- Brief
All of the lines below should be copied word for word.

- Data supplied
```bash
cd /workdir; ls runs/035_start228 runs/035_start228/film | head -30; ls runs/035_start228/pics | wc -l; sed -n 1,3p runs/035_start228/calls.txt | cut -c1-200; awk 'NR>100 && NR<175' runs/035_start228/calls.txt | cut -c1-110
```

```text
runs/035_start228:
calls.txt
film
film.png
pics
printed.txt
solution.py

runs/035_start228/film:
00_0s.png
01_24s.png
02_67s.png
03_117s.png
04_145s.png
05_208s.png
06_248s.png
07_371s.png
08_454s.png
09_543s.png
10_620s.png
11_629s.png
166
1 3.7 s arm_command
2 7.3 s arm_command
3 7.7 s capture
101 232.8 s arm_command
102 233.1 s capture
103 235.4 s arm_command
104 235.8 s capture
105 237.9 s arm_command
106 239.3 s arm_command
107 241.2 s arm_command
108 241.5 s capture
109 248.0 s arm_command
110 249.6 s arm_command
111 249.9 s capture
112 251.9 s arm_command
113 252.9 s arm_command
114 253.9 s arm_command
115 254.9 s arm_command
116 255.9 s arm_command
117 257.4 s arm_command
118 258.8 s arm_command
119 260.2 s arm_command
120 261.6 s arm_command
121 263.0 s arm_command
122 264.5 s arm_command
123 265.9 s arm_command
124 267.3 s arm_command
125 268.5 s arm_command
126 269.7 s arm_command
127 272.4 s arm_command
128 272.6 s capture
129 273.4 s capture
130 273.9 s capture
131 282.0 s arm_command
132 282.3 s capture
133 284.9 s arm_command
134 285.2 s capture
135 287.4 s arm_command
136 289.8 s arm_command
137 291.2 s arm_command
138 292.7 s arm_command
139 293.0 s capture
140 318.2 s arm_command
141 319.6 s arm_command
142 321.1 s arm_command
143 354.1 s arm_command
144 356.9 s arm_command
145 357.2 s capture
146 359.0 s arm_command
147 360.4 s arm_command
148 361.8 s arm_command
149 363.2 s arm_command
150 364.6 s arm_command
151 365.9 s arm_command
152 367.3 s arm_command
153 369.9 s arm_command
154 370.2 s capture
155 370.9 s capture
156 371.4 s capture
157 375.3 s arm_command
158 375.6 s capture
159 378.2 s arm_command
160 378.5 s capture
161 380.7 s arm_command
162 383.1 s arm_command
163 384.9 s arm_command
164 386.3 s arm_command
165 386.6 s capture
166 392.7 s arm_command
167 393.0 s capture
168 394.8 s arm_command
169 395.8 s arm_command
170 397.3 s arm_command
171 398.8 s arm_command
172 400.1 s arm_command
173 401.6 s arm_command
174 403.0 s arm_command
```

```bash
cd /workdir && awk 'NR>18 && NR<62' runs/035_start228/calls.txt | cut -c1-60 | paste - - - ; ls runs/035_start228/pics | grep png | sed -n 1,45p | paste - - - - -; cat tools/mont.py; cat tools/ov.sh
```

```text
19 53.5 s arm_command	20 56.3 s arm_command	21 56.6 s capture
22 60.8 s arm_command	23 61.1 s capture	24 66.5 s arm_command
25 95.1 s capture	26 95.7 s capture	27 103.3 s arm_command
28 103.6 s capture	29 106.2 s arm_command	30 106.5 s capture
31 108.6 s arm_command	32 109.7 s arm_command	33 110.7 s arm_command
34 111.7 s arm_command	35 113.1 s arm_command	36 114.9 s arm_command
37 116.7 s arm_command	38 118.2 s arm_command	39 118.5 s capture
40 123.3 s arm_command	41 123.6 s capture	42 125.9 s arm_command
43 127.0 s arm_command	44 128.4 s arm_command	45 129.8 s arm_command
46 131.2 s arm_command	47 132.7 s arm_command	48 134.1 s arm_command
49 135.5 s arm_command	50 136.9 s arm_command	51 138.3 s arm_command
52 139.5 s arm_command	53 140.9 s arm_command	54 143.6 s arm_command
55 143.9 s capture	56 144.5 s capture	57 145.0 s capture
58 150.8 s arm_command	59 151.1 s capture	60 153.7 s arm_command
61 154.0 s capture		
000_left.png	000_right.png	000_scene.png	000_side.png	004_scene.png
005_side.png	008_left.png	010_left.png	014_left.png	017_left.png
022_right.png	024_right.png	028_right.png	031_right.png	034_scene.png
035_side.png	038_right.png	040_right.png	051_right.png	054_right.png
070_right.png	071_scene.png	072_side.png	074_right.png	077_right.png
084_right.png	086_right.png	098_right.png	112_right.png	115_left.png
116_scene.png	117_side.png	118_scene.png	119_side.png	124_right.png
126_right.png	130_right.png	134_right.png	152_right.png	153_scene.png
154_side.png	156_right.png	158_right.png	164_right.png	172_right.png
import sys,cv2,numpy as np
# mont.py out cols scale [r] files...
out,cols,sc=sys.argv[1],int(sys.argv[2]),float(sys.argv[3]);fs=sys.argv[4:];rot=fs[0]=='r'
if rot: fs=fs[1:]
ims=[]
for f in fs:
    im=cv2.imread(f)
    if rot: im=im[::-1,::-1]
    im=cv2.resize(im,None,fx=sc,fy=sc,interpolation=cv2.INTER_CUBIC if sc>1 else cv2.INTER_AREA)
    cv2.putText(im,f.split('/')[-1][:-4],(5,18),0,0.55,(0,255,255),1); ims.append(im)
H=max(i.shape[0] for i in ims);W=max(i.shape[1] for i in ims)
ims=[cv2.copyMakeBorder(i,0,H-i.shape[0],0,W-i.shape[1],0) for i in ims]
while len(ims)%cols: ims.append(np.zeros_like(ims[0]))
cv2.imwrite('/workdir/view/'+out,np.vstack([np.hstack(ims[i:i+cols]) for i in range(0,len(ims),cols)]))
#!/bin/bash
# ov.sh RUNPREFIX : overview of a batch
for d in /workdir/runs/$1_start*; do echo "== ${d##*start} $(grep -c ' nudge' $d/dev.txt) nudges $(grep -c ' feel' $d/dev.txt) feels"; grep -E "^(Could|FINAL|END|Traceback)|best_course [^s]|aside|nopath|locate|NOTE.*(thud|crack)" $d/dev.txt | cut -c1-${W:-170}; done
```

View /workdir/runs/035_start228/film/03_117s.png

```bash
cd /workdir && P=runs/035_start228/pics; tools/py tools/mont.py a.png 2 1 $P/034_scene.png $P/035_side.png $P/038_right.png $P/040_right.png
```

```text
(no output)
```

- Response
```bash
cd /workdir; ls runs/035_start228 runs/035_start228/film | head -30; ls runs/035_start228/pics | wc -l; sed -n 1,3p runs/035_start228/calls.txt | cut -c1-200; awk 'NR>100 && NR<175' runs/035_start228/calls.txt | cut -c1-110
```

```text
runs/035_start228:
calls.txt
film
film.png
pics
printed.txt
solution.py

runs/035_start228/film:
00_0s.png
01_24s.png
02_67s.png
03_117s.png
04_145s.png
05_208s.png
06_248s.png
07_371s.png
08_454s.png
09_543s.png
10_620s.png
11_629s.png
166
1 3.7 s arm_command
2 7.3 s arm_command
3 7.7 s capture
101 232.8 s arm_command
102 233.1 s capture
103 235.4 s arm_command
104 235.8 s capture
105 237.9 s arm_command
106 239.3 s arm_command
107 241.2 s arm_command
108 241.5 s capture
109 248.0 s arm_command
110 249.6 s arm_command
111 249.9 s capture
112 251.9 s arm_command
113 252.9 s arm_command
114 253.9 s arm_command
115 254.9 s arm_command
116 255.9 s arm_command
117 257.4 s arm_command
118 258.8 s arm_command
119 260.2 s arm_command
120 261.6 s arm_command
121 263.0 s arm_command
122 264.5 s arm_command
123 265.9 s arm_command
124 267.3 s arm_command
125 268.5 s arm_command
126 269.7 s arm_command
127 272.4 s arm_command
128 272.6 s capture
129 273.4 s capture
130 273.9 s capture
131 282.0 s arm_command
132 282.3 s capture
133 284.9 s arm_command
134 285.2 s capture
135 287.4 s arm_command
136 289.8 s arm_command
137 291.2 s arm_command
138 292.7 s arm_command
139 293.0 s capture
140 318.2 s arm_command
141 319.6 s arm_command
142 321.1 s arm_command
143 354.1 s arm_command
144 356.9 s arm_command
145 357.2 s capture
146 359.0 s arm_command
147 360.4 s arm_command
148 361.8 s arm_command
149 363.2 s arm_command
150 364.6 s arm_command
151 365.9 s arm_command
152 367.3 s arm_command
153 369.9 s arm_command
154 370.2 s capture
155 370.9 s capture
156 371.4 s capture
157 375.3 s arm_command
158 375.6 s capture
159 378.2 s arm_command
160 378.5 s capture
161 380.7 s arm_command
162 383.1 s arm_command
163 384.9 s arm_command
164 386.3 s arm_command
165 386.6 s capture
166 392.7 s arm_command
167 393.0 s capture
168 394.8 s arm_command
169 395.8 s arm_command
170 397.3 s arm_command
171 398.8 s arm_command
172 400.1 s arm_command
173 401.6 s arm_command
174 403.0 s arm_command
```

```bash
cd /workdir && awk 'NR>18 && NR<62' runs/035_start228/calls.txt | cut -c1-60 | paste - - - ; ls runs/035_start228/pics | grep png | sed -n 1,45p | paste - - - - -; cat tools/mont.py; cat tools/ov.sh
```

```text
19 53.5 s arm_command	20 56.3 s arm_command	21 56.6 s capture
22 60.8 s arm_command	23 61.1 s capture	24 66.5 s arm_command
25 95.1 s capture	26 95.7 s capture	27 103.3 s arm_command
28 103.6 s capture	29 106.2 s arm_command	30 106.5 s capture
31 108.6 s arm_command	32 109.7 s arm_command	33 110.7 s arm_command
34 111.7 s arm_command	35 113.1 s arm_command	36 114.9 s arm_command
37 116.7 s arm_command	38 118.2 s arm_command	39 118.5 s capture
40 123.3 s arm_command	41 123.6 s capture	42 125.9 s arm_command
43 127.0 s arm_command	44 128.4 s arm_command	45 129.8 s arm_command
46 131.2 s arm_command	47 132.7 s arm_command	48 134.1 s arm_command
49 135.5 s arm_command	50 136.9 s arm_command	51 138.3 s arm_command
52 139.5 s arm_command	53 140.9 s arm_command	54 143.6 s arm_command
55 143.9 s capture	56 144.5 s capture	57 145.0 s capture
58 150.8 s arm_command	59 151.1 s capture	60 153.7 s arm_command
61 154.0 s capture		
000_left.png	000_right.png	000_scene.png	000_side.png	004_scene.png
005_side.png	008_left.png	010_left.png	014_left.png	017_left.png
022_right.png	024_right.png	028_right.png	031_right.png	034_scene.png
035_side.png	038_right.png	040_right.png	051_right.png	054_right.png
070_right.png	071_scene.png	072_side.png	074_right.png	077_right.png
084_right.png	086_right.png	098_right.png	112_right.png	115_left.png
116_scene.png	117_side.png	118_scene.png	119_side.png	124_right.png
126_right.png	130_right.png	134_right.png	152_right.png	153_scene.png
154_side.png	156_right.png	158_right.png	164_right.png	172_right.png
import sys,cv2,numpy as np
# mont.py out cols scale [r] files...
out,cols,sc=sys.argv[1],int(sys.argv[2]),float(sys.argv[3]);fs=sys.argv[4:];rot=fs[0]=='r'
if rot: fs=fs[1:]
ims=[]
for f in fs:
    im=cv2.imread(f)
    if rot: im=im[::-1,::-1]
    im=cv2.resize(im,None,fx=sc,fy=sc,interpolation=cv2.INTER_CUBIC if sc>1 else cv2.INTER_AREA)
    cv2.putText(im,f.split('/')[-1][:-4],(5,18),0,0.55,(0,255,255),1); ims.append(im)
H=max(i.shape[0] for i in ims);W=max(i.shape[1] for i in ims)
ims=[cv2.copyMakeBorder(i,0,H-i.shape[0],0,W-i.shape[1],0) for i in ims]
while len(ims)%cols: ims.append(np.zeros_like(ims[0]))
cv2.imwrite('/workdir/view/'+out,np.vstack([np.hstack(ims[i:i+cols]) for i in range(0,len(ims),cols)]))
#!/bin/bash
# ov.sh RUNPREFIX : overview of a batch
for d in /workdir/runs/$1_start*; do echo "== ${d##*start} $(grep -c ' nudge' $d/dev.txt) nudges $(grep -c ' feel' $d/dev.txt) feels"; grep -E "^(Could|FINAL|END|Traceback)|best_course [^s]|aside|nopath|locate|NOTE.*(thud|crack)" $d/dev.txt | cut -c1-${W:-170}; done
```

View /workdir/runs/035_start228/film/03_117s.png

```bash
cd /workdir && P=runs/035_start228/pics; tools/py tools/mont.py a.png 2 1 $P/034_scene.png $P/035_side.png $P/038_right.png $P/040_right.png
```

```text
(no output)
```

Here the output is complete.